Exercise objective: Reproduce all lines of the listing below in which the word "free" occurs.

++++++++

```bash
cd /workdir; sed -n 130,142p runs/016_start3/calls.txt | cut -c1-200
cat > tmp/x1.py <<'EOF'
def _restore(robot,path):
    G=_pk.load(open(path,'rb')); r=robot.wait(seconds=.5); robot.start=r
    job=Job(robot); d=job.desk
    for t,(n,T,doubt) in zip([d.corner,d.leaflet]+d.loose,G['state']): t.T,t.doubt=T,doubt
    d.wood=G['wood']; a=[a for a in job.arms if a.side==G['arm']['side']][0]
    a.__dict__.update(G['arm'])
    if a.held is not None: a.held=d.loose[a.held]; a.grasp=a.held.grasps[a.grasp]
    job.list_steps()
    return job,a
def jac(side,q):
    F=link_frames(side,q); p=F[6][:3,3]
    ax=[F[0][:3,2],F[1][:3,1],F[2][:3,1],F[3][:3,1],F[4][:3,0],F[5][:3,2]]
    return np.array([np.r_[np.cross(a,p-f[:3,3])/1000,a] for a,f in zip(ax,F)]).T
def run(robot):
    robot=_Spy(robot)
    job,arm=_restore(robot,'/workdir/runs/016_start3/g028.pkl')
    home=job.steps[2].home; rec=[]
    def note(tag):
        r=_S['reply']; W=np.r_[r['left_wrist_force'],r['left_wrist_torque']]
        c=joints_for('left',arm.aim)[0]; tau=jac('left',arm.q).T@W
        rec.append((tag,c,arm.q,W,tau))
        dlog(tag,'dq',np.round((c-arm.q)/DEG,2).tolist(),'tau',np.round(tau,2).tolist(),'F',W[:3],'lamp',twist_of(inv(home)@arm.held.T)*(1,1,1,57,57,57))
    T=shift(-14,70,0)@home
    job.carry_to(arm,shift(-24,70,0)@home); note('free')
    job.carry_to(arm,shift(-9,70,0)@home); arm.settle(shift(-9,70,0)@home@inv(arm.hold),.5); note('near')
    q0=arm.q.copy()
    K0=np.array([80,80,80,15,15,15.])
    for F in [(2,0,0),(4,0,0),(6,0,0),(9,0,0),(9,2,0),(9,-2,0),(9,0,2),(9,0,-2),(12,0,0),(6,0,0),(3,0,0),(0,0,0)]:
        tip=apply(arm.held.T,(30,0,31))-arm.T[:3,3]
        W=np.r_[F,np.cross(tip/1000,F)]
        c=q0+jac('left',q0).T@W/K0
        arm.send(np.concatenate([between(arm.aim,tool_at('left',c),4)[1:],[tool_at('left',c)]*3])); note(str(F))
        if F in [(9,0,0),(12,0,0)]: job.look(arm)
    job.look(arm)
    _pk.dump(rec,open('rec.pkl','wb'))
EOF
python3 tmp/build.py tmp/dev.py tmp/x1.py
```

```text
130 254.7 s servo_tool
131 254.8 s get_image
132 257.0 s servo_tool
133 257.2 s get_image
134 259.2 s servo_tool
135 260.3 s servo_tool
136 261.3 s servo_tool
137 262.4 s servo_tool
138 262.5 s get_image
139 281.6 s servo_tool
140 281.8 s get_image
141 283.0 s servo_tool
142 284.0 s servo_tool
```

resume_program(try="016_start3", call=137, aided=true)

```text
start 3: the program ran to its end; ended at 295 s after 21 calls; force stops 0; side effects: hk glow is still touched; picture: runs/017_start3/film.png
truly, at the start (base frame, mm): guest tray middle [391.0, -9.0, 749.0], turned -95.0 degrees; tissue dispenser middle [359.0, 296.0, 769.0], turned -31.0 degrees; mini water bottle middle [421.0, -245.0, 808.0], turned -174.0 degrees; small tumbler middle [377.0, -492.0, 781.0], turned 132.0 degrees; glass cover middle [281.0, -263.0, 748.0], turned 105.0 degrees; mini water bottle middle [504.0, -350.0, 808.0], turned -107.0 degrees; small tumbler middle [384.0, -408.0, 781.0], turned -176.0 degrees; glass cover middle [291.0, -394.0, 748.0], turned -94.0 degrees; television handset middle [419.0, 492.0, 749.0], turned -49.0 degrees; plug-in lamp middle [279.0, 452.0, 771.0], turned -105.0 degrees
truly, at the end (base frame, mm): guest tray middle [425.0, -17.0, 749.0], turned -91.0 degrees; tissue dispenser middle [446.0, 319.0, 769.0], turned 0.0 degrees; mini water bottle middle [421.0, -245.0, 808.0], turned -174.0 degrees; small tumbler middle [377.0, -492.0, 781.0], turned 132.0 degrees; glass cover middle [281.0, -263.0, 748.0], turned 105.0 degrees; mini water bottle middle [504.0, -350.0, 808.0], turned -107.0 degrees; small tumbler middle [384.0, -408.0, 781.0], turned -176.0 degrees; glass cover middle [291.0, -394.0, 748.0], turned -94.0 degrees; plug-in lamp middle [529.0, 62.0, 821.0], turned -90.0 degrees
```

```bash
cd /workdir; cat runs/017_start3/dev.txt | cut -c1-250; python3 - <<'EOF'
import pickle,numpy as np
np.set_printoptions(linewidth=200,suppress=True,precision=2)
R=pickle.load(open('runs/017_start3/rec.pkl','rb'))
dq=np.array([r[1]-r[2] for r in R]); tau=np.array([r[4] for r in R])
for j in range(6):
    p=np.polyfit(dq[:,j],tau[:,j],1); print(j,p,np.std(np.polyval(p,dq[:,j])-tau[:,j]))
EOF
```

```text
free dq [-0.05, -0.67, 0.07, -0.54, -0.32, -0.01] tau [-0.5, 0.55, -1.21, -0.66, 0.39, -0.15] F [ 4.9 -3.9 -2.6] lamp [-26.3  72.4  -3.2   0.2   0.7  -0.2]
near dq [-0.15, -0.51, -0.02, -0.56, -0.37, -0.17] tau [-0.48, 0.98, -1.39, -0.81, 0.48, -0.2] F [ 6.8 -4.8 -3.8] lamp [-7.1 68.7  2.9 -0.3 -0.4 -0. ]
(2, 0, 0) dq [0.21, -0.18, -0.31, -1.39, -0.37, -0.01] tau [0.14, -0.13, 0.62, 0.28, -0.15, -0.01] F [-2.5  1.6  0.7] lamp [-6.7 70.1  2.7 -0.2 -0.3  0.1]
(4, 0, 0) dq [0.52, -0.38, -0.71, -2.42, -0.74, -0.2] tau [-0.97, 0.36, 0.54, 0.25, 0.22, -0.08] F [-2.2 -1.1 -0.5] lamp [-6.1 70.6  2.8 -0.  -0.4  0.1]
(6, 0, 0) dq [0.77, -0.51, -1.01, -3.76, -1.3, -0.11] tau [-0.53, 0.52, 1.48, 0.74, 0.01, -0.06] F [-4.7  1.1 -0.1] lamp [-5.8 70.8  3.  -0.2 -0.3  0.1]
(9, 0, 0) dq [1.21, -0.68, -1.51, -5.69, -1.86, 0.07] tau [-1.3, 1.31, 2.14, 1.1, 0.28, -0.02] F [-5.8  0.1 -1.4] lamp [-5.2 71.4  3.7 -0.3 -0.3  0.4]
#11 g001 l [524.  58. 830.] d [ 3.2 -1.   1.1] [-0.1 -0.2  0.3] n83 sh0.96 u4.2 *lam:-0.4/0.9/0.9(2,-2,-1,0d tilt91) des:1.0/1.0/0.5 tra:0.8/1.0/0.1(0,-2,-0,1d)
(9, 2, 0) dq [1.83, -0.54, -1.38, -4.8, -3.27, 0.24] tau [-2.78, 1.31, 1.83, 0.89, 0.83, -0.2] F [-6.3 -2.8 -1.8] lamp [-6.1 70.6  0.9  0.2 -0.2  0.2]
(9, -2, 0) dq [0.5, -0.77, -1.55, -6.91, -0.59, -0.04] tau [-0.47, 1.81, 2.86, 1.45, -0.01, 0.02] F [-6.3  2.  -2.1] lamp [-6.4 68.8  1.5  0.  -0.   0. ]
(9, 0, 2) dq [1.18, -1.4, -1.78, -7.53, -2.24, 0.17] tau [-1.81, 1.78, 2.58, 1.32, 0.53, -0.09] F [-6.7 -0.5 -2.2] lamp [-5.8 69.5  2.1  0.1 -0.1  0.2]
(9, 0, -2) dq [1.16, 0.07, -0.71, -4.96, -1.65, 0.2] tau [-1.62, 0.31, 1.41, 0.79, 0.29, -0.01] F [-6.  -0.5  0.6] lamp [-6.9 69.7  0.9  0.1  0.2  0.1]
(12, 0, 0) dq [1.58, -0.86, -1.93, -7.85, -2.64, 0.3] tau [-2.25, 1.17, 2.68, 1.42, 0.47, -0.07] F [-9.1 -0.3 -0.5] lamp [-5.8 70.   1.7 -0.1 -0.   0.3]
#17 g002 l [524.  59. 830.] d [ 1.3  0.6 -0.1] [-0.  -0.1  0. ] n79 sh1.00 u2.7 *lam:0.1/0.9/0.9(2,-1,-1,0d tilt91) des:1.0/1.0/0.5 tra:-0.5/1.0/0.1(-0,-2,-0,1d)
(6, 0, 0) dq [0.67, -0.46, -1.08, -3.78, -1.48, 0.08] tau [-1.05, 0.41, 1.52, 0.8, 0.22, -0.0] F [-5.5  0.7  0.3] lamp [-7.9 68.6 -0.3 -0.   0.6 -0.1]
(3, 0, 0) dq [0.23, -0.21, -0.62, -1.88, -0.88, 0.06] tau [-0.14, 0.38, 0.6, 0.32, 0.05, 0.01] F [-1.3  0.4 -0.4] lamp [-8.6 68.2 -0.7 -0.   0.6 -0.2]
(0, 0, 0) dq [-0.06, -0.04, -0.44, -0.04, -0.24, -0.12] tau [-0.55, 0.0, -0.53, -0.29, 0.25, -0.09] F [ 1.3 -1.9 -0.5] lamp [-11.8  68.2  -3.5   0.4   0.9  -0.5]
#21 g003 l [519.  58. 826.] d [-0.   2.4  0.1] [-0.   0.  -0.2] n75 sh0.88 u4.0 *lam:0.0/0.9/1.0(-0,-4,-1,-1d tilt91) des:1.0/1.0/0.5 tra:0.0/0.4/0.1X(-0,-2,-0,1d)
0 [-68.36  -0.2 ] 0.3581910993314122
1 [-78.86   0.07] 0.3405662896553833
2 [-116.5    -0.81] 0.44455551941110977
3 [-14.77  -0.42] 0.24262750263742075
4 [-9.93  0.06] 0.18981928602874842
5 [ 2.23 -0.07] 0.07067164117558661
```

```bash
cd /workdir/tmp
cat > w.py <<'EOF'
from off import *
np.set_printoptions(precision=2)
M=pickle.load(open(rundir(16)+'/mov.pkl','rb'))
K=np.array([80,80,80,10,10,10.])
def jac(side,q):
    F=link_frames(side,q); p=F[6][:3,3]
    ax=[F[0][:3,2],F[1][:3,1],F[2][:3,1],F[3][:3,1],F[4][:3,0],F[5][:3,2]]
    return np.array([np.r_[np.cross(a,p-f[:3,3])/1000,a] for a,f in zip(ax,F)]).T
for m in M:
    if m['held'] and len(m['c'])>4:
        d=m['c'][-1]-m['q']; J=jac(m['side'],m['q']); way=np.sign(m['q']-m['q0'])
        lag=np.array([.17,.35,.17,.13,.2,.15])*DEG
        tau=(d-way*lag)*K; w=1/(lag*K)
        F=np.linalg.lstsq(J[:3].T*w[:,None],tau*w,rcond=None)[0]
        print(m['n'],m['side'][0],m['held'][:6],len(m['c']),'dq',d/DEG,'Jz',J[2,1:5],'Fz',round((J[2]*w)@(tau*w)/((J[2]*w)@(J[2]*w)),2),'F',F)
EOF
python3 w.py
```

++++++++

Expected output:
    job.carry_to(arm,shift(-24,70,0)@home); note('free')
free dq [-0.05, -0.67, 0.07, -0.54, -0.32, -0.01] tau [-0.5, 0.55, -1.21, -0.66, 0.39, -0.15] F [ 4.9 -3.9 -2.6] lamp [-26.3  72.4  -3.2   0.2   0.7  -0.2]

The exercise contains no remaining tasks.